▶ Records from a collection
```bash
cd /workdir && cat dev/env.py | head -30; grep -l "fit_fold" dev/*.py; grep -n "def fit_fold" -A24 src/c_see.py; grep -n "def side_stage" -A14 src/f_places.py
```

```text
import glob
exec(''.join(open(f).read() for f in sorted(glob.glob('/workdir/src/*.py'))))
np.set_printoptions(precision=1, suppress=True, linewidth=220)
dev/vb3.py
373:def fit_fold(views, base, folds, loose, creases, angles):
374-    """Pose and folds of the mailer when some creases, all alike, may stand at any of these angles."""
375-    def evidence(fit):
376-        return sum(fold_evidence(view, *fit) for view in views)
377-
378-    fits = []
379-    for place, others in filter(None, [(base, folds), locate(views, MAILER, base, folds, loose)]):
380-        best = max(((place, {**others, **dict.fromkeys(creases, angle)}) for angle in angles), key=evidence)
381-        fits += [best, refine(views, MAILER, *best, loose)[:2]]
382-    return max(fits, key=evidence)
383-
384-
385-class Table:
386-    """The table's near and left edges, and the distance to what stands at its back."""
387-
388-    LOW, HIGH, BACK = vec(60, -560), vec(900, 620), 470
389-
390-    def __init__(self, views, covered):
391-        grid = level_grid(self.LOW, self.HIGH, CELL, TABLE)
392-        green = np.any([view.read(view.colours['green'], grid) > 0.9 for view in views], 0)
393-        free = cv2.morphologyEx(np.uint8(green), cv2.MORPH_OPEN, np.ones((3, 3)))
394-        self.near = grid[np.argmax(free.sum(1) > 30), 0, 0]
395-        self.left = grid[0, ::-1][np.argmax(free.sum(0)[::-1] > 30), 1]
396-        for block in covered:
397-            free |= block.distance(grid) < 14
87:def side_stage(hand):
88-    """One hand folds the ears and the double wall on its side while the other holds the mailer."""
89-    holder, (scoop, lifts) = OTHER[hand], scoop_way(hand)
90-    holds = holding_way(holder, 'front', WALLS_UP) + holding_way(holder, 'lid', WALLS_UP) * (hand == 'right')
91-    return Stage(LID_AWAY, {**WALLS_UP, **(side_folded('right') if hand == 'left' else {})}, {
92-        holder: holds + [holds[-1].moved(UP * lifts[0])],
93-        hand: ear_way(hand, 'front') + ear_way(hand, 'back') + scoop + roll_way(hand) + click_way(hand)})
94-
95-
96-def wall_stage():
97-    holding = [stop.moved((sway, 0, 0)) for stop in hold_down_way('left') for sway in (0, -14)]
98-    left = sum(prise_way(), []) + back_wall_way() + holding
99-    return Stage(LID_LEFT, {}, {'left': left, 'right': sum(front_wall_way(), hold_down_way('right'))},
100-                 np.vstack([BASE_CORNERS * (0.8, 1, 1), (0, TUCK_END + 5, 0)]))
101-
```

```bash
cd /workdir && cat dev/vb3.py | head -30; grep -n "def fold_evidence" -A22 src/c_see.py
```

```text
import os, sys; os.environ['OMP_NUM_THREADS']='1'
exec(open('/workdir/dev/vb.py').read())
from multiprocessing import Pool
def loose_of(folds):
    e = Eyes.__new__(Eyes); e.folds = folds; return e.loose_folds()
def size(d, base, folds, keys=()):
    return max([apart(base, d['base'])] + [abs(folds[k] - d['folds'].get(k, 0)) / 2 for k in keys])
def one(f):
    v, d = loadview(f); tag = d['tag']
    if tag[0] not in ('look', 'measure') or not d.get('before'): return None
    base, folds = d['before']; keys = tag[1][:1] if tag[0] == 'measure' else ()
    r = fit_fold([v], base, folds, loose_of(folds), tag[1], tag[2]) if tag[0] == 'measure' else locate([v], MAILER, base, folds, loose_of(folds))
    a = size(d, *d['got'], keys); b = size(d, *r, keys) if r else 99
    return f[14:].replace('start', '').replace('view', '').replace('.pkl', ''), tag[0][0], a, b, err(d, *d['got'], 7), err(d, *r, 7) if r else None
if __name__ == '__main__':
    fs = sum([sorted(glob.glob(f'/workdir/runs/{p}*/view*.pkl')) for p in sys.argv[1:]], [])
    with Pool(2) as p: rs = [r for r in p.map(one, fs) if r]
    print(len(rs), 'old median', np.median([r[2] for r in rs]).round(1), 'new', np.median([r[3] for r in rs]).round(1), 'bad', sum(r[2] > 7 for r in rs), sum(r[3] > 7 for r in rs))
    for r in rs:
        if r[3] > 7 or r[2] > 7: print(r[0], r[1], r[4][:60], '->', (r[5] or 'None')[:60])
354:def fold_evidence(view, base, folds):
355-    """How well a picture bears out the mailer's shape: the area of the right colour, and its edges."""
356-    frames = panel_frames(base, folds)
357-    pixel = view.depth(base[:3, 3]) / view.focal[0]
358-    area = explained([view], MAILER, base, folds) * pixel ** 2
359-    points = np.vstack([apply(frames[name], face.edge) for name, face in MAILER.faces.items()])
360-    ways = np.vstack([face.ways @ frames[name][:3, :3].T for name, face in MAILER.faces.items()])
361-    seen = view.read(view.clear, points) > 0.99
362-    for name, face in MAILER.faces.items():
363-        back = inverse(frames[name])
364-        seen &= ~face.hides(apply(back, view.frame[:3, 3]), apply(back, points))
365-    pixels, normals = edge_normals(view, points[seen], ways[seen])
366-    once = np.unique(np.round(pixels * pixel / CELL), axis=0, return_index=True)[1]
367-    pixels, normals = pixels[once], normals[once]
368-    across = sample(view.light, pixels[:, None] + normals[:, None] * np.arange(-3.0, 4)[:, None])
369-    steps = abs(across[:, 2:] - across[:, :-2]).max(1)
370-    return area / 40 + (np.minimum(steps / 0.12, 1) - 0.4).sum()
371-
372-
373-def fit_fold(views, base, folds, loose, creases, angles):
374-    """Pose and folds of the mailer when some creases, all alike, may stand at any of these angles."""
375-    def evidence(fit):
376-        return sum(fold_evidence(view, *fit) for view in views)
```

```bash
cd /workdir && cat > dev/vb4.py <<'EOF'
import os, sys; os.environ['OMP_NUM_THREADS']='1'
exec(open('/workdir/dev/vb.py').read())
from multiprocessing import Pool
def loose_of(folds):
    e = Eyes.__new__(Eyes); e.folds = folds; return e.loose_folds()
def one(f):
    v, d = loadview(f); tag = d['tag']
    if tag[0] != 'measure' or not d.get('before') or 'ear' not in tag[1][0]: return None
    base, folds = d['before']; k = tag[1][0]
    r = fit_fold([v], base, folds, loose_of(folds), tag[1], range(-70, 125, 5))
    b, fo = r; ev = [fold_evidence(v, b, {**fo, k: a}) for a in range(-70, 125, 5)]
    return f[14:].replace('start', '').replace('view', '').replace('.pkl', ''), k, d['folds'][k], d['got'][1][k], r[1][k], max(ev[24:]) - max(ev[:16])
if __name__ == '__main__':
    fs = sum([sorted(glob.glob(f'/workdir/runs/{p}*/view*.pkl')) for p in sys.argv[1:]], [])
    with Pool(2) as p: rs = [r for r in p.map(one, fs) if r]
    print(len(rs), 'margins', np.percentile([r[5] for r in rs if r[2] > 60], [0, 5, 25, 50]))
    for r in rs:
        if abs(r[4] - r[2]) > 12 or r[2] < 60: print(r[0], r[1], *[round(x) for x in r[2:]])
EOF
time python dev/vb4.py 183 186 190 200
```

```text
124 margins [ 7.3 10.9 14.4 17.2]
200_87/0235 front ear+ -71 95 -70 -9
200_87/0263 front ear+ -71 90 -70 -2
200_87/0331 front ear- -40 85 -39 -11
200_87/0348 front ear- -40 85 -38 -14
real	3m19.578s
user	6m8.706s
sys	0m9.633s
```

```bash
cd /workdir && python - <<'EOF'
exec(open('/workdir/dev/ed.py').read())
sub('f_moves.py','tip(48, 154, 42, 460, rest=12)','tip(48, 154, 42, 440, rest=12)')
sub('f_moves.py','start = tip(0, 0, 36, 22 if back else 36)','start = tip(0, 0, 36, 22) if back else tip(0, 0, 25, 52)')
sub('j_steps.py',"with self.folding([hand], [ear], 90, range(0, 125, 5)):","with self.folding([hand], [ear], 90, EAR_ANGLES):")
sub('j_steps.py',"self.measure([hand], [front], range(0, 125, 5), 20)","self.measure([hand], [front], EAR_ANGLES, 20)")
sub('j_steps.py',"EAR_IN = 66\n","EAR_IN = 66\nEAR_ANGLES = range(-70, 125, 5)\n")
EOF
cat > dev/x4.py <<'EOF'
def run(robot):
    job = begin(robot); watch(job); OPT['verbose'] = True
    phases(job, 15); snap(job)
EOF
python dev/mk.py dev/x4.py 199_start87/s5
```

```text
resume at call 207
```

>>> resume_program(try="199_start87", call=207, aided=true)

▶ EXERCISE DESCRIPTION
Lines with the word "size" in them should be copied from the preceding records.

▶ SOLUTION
def size(d, base, folds, keys=()):
    a = size(d, *d['got'], keys); b = size(d, *r, keys) if r else 99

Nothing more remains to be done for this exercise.